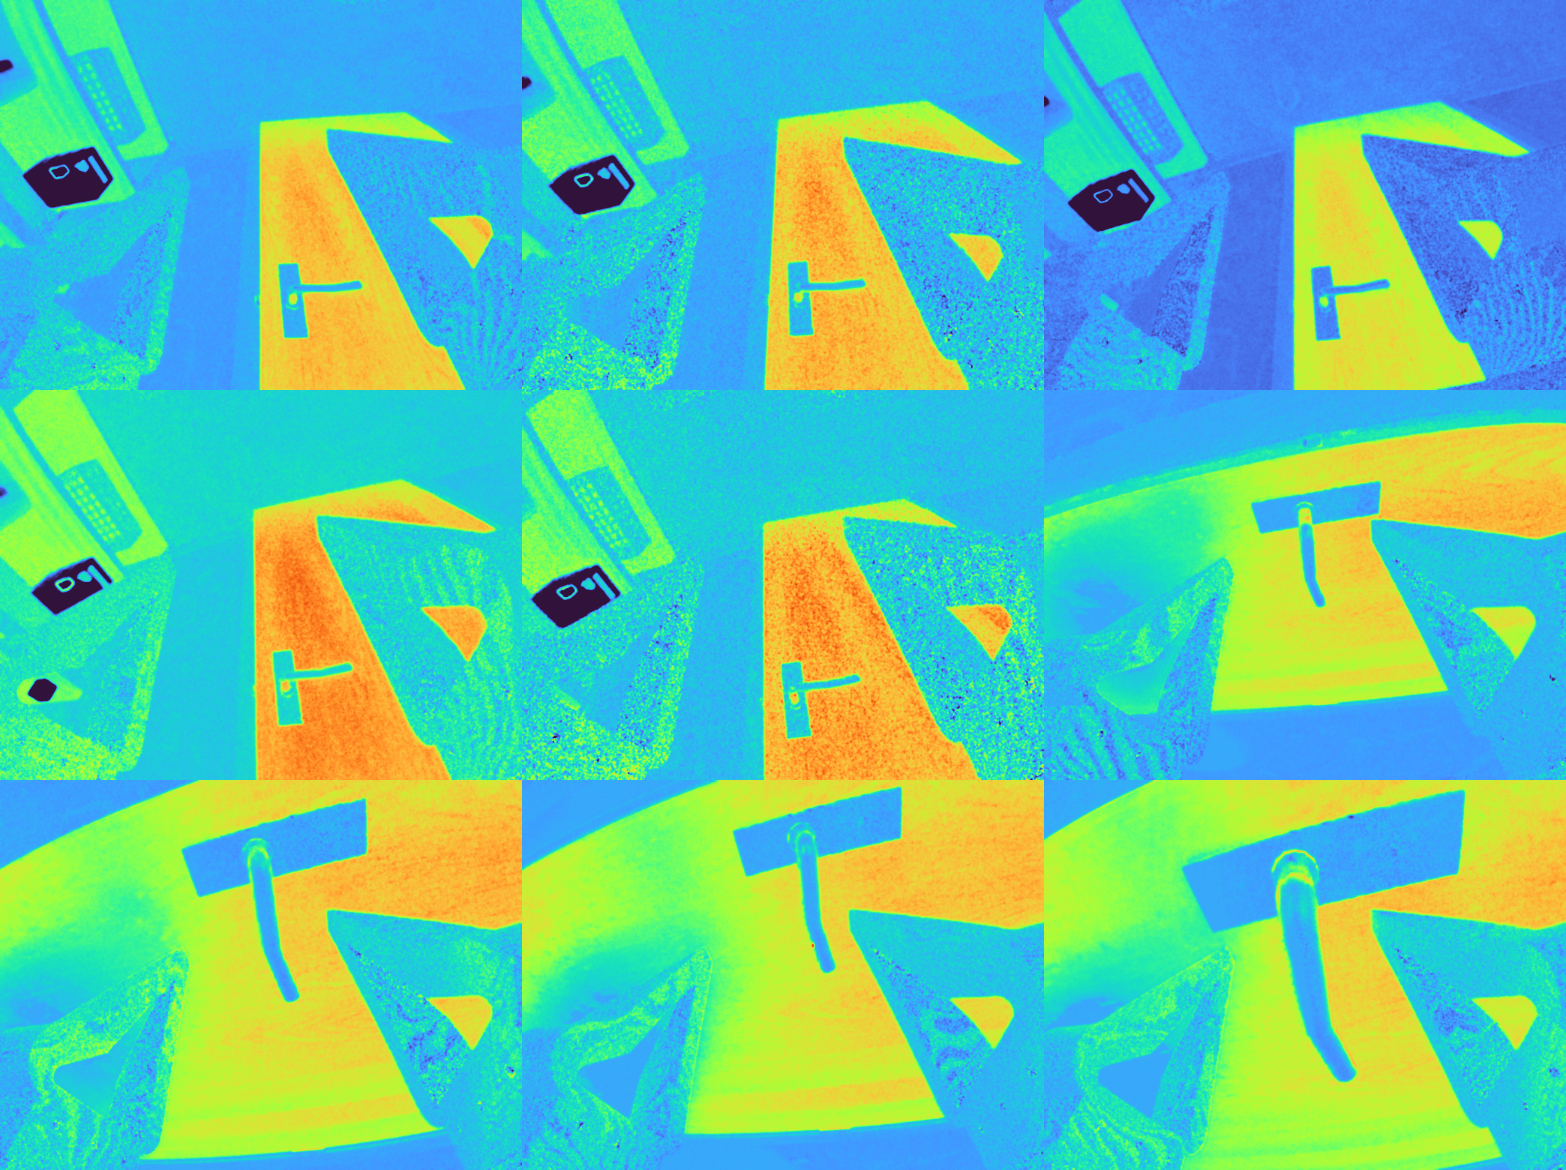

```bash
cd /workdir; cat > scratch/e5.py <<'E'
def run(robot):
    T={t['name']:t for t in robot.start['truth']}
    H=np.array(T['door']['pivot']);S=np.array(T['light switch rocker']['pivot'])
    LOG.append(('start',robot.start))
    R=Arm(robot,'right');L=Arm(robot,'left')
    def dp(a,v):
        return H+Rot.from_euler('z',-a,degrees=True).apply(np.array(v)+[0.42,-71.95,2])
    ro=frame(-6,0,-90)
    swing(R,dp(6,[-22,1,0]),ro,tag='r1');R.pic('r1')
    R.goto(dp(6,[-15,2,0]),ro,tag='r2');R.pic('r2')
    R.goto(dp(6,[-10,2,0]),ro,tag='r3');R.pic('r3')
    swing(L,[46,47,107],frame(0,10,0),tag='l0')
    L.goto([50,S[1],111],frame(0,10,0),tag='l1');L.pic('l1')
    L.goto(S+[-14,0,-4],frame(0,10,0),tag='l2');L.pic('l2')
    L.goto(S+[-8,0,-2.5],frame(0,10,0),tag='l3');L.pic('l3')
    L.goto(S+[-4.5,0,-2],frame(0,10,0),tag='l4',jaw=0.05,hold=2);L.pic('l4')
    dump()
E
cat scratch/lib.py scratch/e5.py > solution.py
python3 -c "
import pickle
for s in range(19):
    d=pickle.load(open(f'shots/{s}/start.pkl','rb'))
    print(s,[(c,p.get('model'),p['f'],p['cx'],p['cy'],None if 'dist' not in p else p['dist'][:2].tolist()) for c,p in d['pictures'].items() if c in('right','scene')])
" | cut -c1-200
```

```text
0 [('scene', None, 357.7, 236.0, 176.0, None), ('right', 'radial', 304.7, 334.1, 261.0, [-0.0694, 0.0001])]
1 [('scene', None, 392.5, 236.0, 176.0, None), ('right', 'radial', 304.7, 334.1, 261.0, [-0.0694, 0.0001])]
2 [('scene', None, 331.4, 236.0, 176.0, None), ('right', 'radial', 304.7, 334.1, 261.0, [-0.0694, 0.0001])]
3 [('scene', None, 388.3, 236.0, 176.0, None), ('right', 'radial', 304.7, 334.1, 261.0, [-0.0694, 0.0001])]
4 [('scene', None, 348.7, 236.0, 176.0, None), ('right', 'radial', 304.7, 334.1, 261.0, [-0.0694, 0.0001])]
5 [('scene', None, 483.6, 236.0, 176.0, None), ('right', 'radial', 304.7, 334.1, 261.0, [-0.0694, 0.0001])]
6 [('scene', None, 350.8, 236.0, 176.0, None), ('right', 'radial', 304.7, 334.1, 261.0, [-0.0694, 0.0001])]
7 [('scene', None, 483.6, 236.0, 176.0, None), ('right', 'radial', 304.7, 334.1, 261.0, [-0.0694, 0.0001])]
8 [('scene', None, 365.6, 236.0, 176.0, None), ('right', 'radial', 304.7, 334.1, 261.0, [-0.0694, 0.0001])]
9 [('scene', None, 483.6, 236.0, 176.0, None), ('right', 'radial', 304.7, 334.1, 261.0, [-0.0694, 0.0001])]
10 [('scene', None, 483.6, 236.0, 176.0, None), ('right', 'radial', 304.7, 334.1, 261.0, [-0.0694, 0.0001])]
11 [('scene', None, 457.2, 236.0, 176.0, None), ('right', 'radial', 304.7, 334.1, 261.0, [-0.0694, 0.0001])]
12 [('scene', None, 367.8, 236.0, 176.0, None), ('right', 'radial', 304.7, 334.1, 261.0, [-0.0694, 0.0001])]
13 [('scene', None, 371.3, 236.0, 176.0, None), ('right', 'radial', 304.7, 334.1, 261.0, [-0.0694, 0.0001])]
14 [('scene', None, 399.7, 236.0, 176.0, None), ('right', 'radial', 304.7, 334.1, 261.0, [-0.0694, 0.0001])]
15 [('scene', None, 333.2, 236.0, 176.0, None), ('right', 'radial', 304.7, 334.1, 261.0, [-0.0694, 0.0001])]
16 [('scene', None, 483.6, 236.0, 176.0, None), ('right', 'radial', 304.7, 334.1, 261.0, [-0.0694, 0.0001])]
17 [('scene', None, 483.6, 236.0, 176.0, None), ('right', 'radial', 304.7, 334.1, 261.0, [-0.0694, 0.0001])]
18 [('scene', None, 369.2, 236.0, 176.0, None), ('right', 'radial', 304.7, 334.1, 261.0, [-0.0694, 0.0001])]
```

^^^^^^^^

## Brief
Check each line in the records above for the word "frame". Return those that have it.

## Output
    ro=frame(-6,0,-90)
    swing(L,[46,47,107],frame(0,10,0),tag='l0')
    L.goto([50,S[1],111],frame(0,10,0),tag='l1');L.pic('l1')
    L.goto(S+[-14,0,-4],frame(0,10,0),tag='l2');L.pic('l2')
    L.goto(S+[-8,0,-2.5],frame(0,10,0),tag='l3');L.pic('l3')
    L.goto(S+[-4.5,0,-2],frame(0,10,0),tag='l4',jaw=0.05,hold=2);L.pic('l4')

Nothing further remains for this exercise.